Attempts to reach Humber Bay Express president Daniel Tatomyr were unsuccessful this week and calls to the company’s sales office, set to open today at 2067 Lake Shore Blvd. W., weren’t answered. As of yesterday, a letter from Tatomyr to potential clients had been removed from the company’s website along with other references to him.
But there is support for the service in the neighbourhood. “Is it going to stop in front of my restaurant?” said Joseph Muscatello, proprietor of Baroli Caffe, at 2083 Lake Shore Blvd. W.

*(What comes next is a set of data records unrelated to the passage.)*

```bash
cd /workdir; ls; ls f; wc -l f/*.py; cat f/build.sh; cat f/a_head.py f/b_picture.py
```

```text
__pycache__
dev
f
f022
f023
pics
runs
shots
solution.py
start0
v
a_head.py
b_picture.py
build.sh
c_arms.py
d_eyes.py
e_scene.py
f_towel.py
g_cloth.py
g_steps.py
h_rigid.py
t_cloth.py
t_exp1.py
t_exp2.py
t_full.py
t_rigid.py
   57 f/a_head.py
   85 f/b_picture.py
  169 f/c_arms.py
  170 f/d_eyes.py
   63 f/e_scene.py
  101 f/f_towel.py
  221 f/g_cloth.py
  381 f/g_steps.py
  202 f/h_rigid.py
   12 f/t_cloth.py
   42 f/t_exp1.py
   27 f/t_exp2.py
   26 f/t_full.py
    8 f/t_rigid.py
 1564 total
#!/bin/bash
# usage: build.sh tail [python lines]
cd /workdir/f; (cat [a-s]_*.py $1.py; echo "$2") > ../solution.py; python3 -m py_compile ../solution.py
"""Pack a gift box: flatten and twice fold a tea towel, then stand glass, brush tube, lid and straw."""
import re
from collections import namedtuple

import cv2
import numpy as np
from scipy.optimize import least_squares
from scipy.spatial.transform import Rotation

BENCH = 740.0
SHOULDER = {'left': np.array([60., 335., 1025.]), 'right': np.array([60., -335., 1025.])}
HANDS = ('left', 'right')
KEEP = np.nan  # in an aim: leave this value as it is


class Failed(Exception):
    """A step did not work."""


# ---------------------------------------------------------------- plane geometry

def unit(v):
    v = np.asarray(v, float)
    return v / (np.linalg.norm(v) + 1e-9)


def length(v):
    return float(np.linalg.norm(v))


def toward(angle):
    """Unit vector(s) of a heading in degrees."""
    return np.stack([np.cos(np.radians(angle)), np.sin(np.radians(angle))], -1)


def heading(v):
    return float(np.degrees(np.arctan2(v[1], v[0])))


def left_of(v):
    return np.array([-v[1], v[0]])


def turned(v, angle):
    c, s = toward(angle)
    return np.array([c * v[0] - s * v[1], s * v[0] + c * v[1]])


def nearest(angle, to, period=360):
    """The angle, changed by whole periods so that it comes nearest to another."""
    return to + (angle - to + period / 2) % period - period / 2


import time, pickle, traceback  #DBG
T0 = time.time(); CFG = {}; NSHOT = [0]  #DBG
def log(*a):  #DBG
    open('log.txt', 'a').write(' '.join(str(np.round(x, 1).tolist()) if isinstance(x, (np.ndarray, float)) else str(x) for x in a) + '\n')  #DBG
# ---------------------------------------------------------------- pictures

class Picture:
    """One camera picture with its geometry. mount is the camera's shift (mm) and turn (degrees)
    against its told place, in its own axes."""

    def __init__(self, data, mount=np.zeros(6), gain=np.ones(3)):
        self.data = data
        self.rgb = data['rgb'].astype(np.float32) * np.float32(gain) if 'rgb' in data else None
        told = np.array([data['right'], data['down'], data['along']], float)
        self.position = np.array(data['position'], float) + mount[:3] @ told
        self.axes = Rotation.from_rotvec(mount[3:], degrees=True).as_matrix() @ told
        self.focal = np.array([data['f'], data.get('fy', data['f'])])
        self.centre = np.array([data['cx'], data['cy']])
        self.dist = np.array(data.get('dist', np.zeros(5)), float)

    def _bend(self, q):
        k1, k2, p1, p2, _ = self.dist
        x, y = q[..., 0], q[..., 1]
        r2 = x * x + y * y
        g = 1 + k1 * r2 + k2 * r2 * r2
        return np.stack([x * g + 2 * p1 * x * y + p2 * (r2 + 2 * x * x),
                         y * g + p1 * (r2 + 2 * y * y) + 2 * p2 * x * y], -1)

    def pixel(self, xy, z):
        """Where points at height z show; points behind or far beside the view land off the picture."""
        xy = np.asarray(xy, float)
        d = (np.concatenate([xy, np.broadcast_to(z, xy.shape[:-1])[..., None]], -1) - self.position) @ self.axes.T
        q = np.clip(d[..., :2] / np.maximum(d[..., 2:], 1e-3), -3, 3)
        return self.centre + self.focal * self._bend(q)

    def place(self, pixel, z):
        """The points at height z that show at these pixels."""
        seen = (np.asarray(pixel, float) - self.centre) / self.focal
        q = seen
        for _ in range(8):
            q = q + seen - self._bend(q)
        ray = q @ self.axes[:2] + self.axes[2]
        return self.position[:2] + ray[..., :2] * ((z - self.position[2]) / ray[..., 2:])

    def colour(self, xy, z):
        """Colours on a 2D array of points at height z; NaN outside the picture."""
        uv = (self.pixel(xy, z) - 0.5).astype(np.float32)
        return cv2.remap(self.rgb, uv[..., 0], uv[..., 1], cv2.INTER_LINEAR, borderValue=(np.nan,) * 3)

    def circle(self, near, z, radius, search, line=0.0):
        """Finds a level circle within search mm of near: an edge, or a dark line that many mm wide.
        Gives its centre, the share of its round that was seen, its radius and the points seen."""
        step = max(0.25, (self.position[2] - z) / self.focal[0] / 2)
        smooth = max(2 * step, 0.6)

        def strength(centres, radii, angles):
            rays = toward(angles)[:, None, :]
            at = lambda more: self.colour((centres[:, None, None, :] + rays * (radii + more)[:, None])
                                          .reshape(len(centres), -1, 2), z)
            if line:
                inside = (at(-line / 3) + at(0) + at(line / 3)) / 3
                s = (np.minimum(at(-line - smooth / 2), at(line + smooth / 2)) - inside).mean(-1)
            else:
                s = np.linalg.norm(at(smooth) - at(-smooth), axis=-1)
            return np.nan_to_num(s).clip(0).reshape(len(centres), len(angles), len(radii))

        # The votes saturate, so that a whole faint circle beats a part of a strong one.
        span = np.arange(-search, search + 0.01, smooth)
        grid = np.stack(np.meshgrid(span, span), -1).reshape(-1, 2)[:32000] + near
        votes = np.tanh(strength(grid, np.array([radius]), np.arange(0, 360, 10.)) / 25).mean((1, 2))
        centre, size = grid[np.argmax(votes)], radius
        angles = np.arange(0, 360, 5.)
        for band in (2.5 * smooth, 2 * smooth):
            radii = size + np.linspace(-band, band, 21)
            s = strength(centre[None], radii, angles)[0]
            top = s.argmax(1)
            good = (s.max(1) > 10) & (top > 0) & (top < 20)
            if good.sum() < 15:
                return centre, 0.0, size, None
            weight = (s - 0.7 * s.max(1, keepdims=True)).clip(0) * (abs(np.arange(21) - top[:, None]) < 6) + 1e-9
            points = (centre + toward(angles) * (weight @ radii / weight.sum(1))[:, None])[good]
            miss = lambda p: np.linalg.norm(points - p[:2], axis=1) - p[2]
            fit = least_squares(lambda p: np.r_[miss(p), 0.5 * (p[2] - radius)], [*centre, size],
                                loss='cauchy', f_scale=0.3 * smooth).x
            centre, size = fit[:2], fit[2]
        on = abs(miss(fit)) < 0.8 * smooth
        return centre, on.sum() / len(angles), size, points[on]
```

Muscatello drives to work from his home north of the city in Caledon every day. Still, he said, with such a high concentration of first-time homeowners in the area, the Humber Bay Express might appeal to people looking to save on parking and car payments. “I think it’s a great idea.”
Others say TTC service suits them fine. Scott Knox lives in the Waterford condominium and drives to his job at a Mississauga golf course every day. His live-in girlfriend, meanwhile, takes the streetcar to work downtown at the Hospital for Sick Children. “She has no problem with it,” Knox said.
In the meantime, Jim Lord of the condo association is hoping to meet with the TTC again to find another solution to selling 70 passes.
“It’s hard to get someone to buy a pass for a bus that’s not going.”